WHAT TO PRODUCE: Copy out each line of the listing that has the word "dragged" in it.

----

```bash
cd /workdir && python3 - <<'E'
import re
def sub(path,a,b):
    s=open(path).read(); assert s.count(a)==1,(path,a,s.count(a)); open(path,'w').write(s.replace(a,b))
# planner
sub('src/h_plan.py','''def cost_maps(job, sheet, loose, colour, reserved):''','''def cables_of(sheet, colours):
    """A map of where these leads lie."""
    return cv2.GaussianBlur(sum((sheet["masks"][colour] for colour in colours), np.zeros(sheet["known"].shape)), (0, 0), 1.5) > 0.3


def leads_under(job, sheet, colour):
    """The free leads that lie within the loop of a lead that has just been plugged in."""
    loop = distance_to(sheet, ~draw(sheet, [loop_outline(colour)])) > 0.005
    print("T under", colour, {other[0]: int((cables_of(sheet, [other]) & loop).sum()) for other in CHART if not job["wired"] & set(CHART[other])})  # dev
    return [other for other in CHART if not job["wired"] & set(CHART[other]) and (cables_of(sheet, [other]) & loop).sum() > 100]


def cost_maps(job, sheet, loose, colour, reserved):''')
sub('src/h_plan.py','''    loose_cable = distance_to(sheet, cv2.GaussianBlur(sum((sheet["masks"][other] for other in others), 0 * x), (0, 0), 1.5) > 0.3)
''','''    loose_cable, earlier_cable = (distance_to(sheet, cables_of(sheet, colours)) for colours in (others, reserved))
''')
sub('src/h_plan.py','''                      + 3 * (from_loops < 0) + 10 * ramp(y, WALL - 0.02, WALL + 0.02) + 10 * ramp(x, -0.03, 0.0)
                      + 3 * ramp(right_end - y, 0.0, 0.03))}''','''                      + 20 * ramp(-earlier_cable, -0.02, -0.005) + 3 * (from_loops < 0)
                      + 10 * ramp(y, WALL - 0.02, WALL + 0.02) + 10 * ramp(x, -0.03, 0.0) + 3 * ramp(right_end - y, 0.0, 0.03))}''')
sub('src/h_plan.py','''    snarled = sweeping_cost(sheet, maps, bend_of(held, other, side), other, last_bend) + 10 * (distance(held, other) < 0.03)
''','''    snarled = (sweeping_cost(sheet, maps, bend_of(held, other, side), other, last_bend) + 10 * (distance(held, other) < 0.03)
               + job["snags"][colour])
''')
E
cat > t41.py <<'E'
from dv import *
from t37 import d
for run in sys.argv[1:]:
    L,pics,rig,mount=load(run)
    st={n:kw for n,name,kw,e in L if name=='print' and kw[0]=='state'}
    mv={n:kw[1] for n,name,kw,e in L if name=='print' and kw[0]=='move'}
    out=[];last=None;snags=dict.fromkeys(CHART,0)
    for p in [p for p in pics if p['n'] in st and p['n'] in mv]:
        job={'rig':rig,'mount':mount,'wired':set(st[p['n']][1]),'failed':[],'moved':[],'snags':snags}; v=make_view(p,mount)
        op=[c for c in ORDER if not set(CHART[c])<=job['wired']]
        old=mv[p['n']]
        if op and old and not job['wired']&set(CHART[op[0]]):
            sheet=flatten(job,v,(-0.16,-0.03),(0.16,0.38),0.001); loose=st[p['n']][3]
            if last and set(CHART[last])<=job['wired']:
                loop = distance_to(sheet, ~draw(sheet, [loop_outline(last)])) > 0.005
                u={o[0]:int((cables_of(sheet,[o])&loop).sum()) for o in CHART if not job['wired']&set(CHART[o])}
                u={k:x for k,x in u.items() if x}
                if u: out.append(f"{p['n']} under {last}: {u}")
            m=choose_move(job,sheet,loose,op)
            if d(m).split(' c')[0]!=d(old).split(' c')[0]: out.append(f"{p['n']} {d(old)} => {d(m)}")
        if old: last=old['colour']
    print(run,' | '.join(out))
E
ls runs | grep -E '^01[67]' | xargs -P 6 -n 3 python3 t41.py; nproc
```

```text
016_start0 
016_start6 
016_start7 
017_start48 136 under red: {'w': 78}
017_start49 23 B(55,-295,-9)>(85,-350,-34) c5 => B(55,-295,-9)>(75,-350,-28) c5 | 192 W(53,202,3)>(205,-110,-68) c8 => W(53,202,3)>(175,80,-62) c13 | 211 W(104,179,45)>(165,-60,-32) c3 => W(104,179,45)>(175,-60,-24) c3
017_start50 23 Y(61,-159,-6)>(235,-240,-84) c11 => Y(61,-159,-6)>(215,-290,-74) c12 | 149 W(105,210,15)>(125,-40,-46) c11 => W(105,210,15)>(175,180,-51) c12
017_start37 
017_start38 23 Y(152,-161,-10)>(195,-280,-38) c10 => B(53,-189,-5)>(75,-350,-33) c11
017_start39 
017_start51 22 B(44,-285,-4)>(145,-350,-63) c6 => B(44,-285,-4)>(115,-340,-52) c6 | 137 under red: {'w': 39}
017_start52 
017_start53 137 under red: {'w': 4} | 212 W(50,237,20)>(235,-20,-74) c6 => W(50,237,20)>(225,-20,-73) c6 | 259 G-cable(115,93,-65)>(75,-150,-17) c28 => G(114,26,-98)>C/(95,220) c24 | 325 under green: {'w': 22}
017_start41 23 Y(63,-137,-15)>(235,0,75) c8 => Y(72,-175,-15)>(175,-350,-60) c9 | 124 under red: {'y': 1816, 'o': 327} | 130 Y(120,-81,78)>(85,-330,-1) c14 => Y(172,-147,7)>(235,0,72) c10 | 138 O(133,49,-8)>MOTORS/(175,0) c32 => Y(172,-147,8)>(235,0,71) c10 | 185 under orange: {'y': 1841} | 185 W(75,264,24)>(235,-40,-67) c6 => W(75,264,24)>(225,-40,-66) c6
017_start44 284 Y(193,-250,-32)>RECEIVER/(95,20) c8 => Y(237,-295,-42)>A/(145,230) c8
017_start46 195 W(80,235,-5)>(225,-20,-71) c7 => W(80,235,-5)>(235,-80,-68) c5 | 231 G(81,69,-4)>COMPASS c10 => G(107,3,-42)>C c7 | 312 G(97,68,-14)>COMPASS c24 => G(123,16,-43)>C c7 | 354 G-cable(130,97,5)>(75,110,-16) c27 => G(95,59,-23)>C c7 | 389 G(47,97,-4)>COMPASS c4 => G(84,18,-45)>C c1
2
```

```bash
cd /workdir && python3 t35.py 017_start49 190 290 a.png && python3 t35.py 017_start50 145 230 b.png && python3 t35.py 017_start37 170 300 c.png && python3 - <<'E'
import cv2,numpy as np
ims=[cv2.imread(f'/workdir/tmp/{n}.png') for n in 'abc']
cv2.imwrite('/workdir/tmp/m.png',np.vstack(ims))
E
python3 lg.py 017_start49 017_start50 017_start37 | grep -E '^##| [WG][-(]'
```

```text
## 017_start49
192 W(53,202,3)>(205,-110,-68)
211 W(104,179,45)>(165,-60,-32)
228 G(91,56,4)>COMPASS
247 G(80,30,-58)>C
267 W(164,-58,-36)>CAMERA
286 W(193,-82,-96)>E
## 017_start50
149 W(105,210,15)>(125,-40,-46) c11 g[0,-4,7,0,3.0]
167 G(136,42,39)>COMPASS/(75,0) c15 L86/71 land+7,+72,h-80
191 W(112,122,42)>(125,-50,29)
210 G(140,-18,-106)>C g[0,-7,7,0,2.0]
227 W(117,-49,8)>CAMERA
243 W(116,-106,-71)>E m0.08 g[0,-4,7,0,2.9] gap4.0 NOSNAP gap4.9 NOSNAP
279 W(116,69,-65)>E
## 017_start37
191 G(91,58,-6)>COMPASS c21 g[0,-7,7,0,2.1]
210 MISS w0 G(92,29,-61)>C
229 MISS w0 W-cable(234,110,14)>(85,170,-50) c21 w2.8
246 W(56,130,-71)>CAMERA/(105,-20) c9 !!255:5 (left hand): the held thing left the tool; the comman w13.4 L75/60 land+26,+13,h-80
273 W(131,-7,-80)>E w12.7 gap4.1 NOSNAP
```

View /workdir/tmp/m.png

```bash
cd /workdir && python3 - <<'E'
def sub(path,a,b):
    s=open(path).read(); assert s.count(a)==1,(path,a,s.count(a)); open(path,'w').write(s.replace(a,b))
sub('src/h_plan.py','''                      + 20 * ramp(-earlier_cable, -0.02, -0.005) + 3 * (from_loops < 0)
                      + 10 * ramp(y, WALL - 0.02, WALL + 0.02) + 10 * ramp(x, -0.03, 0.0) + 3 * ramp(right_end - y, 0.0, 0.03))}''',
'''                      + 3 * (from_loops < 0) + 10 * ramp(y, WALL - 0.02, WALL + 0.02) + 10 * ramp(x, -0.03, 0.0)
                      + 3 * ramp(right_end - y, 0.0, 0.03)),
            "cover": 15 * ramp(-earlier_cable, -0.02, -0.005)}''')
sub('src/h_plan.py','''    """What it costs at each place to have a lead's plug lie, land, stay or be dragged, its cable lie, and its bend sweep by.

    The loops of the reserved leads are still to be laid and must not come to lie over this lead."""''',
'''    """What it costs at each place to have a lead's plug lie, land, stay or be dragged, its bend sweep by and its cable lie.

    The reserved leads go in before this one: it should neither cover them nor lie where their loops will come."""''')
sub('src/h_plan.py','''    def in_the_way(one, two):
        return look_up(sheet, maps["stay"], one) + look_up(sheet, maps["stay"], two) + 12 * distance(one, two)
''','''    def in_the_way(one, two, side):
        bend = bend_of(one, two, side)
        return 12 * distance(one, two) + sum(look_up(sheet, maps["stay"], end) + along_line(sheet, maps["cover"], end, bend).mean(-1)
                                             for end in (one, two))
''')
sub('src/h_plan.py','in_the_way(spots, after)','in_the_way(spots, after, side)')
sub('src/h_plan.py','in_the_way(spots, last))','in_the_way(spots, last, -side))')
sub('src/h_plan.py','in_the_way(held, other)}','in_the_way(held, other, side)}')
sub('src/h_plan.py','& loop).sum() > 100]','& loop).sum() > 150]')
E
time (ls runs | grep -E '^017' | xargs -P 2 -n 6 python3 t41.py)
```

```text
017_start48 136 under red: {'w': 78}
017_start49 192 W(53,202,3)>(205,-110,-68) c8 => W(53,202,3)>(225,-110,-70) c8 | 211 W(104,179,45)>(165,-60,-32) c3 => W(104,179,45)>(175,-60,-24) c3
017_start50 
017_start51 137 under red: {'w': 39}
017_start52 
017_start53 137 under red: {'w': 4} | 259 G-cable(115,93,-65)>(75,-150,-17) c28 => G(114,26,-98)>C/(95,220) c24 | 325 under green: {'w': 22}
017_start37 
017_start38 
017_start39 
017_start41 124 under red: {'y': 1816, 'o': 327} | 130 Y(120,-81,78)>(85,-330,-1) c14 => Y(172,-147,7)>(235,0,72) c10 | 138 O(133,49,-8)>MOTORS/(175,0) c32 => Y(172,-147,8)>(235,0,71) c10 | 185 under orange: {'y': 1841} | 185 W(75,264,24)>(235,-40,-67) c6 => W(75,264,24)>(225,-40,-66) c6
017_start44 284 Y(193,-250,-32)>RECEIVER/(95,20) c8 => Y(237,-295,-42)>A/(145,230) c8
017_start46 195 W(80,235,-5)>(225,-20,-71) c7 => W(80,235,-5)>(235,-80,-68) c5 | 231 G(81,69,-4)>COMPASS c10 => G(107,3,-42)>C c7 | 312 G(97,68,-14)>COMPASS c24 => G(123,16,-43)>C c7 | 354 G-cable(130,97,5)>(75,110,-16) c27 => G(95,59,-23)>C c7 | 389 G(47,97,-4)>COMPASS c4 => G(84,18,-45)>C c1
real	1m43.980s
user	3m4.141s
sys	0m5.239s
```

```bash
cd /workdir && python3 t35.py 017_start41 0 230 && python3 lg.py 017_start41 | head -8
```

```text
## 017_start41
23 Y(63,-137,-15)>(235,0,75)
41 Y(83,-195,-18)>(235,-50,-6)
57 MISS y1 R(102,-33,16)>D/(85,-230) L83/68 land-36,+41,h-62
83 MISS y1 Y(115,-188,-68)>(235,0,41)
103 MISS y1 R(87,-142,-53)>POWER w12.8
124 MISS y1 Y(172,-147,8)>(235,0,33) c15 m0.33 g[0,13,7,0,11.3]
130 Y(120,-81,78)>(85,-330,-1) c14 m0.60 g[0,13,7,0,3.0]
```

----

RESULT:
sub('src/h_plan.py','''    """What it costs at each place to have a lead's plug lie, land, stay or be dragged, its cable lie, and its bend sweep by.
'''    """What it costs at each place to have a lead's plug lie, land, stay or be dragged, its bend sweep by and its cable lie.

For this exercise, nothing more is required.